Globalmente, a P&G já havia começado, ainda em 2016, a pressionar o Google e o Facebook a acabar com as fraudes no digital. No ano passado, o maior anunciante do mundo cortou US$ 100 milhões do seu budget de marketing digital em um trimestre – e ainda afirmou que a decisão não afetou suas vendas.

“Entendo que os anunciantes querem ter controle maior sobre os ativos construídos com suas campanhas. Querem poder cruzar os dados entre as plataformas, mas não conseguem porque ambas brigam em outra esfera entre si. O ‘boicote’ que se fala é só mais uma carta nesse intrincado baralho. Muitas empresas percebendo que há vida fora do Facebook e do Google”, comenta Leonardo Brossa, sócio e planejador da agência Quintal.

Para ele, com o amadurecimento do mercado, profissionais mais qualificados e contestadores nas empresas, além da evolução significativa das análises de dados, fizeram uma ficha cair: a de que ninguém é, de fato, refém das gigantes digitais. “O engajamento tão defendido hoje é olhado com mais desconfiança, não haver audição externa cria insegurança e os anunciantes se sentem mais empoderados para pressionar”.

Concorda que o movimento é fruto de evolução e amadurecimento a CSO da F/biz Renata d’Ávila, principal liderança do hub de estratégia da agência, onde está hoje a área de mídia. “A dimensão e a relevância que as plataformas digitais ganharam nas nossas vidas significa que elas têm uma responsabilidade maior. Hoje, elas têm um papel social e de construção de cultura, e é fundamental a discussão de como ser melhor, banir fake news, não incentivar o ódio etc. Mas não acredito numa evasão de anunciantes, e sim no trabalho conjunto de construir um ambiente digital mais saudável e consciente para as pessoas e marcas”, conclui Renata.

Em resposta às pressões de vários lados, o Facebook entrou em 2018 anunciando mudanças no seu algoritmo, que passou a priorizar posts de amigos e familiares dos usuários em detrimento de publicações feitas por páginas. A mudança de algoritmo seria uma tentativa de melhorar a qualidade do conteúdo apresentado para as pessoas. Segundo Mark Zuckerberg, CEO do Facebook, os usuários estariam reclamando do excesso de posts de empresas, marcas e veículos de comunicação, o que afastou a rede de seu propósito de promover o senso de comunidade e “ajudar a conectar pessoas”. Ele afirmou, na ocasião, que uma pesquisa apontou que as mídias sociais contribuem para o bem-estar quando utilizadas para conexão com pessoas importantes.

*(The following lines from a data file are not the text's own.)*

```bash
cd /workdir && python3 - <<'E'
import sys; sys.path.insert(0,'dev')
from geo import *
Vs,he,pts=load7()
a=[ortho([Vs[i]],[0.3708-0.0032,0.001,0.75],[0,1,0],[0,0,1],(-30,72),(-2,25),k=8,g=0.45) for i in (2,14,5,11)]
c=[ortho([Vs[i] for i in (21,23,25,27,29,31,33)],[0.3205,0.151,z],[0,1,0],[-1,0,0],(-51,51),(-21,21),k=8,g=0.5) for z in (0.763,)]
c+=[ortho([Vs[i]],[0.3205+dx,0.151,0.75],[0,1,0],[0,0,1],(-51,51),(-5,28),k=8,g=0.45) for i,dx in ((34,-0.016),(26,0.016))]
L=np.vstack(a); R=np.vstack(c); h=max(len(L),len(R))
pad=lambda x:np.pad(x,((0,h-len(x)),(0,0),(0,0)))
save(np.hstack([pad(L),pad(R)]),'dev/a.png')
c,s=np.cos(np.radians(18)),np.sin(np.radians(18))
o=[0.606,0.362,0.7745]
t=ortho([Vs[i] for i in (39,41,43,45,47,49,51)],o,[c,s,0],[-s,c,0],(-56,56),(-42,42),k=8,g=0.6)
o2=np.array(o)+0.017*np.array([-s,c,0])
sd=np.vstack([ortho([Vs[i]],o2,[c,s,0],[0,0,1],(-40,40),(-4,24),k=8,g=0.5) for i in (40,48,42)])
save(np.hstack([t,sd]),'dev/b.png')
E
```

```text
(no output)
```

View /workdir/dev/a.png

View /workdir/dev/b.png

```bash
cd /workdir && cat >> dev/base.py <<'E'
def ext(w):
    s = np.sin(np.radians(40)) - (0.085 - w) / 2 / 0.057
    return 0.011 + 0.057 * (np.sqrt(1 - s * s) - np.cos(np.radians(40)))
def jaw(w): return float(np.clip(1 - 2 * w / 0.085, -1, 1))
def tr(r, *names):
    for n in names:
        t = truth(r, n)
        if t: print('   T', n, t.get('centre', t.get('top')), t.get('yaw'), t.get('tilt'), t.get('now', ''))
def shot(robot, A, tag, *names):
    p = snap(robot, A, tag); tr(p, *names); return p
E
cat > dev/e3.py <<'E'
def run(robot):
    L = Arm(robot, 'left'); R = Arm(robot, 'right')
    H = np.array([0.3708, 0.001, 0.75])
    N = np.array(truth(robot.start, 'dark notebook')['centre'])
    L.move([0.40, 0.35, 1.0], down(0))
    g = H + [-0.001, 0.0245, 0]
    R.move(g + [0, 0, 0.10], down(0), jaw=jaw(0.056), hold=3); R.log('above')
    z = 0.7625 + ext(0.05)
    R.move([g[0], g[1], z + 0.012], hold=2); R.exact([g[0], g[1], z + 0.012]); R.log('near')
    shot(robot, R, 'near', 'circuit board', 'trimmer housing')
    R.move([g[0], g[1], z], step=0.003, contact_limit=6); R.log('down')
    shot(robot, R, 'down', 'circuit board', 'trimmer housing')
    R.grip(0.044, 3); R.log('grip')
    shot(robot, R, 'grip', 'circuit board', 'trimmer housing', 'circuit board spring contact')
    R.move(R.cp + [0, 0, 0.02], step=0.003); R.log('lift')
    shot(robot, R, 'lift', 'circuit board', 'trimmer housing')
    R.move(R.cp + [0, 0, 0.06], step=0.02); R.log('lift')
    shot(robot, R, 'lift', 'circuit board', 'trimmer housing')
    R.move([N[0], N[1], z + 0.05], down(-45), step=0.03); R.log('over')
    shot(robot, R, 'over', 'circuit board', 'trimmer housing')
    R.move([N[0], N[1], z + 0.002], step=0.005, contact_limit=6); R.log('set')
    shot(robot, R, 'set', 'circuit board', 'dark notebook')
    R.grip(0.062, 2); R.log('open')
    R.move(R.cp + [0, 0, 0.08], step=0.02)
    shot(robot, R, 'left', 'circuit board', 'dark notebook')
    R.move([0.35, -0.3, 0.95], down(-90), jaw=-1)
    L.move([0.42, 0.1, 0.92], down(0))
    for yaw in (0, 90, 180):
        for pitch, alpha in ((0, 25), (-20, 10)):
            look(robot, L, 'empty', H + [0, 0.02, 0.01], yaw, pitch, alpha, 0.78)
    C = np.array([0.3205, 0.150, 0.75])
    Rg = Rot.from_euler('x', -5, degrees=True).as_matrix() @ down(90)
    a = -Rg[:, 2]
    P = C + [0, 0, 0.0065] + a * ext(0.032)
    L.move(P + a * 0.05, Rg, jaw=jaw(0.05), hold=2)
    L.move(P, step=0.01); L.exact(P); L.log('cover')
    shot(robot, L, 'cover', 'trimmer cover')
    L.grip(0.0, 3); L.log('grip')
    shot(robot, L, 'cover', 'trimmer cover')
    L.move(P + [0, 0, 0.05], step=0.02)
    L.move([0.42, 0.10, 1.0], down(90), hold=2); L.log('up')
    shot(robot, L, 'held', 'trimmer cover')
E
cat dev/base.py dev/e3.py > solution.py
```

Segundo ele, esta felicidade não estaria associada ao “consumo passivo de conteúdo” – como assistir vídeos ou ler artigos.

Seria um tiro no próprio pé? O novo algoritmo restritivo já incomoda veículos como o jornal francês Le Monde e, no Brasil, a Folha, que anunciou que deixou de atualizar sua página no Facebook, movimento que se tornou notícia na imprensa internacional. “A decisão da Folha tem forte aspecto político e pode até levar à queda no acesso ao seu site. São quase 6 milhões de seguidores que deixarão de receber as postagens do jornal. Como ficará a relação deles com a Folha? Não dá para prever. Por outro lado, pode ajudar a forjar nova relação das empresas jornalísticas com o Facebook, ainda mais se outras publicações seguirem a mesma direção”, disse a colunista da Folha Paula Cesarino Costa, em artigo intitulado Facebook, eu acuso, publicado junto a uma entrevista com o editor-executivo do jornal, Sérgio D’avila, na qual ele acusa o Facebook de abrir espaço para a proliferação de notícias falsas, ao banir o jornalismo profissional das páginas.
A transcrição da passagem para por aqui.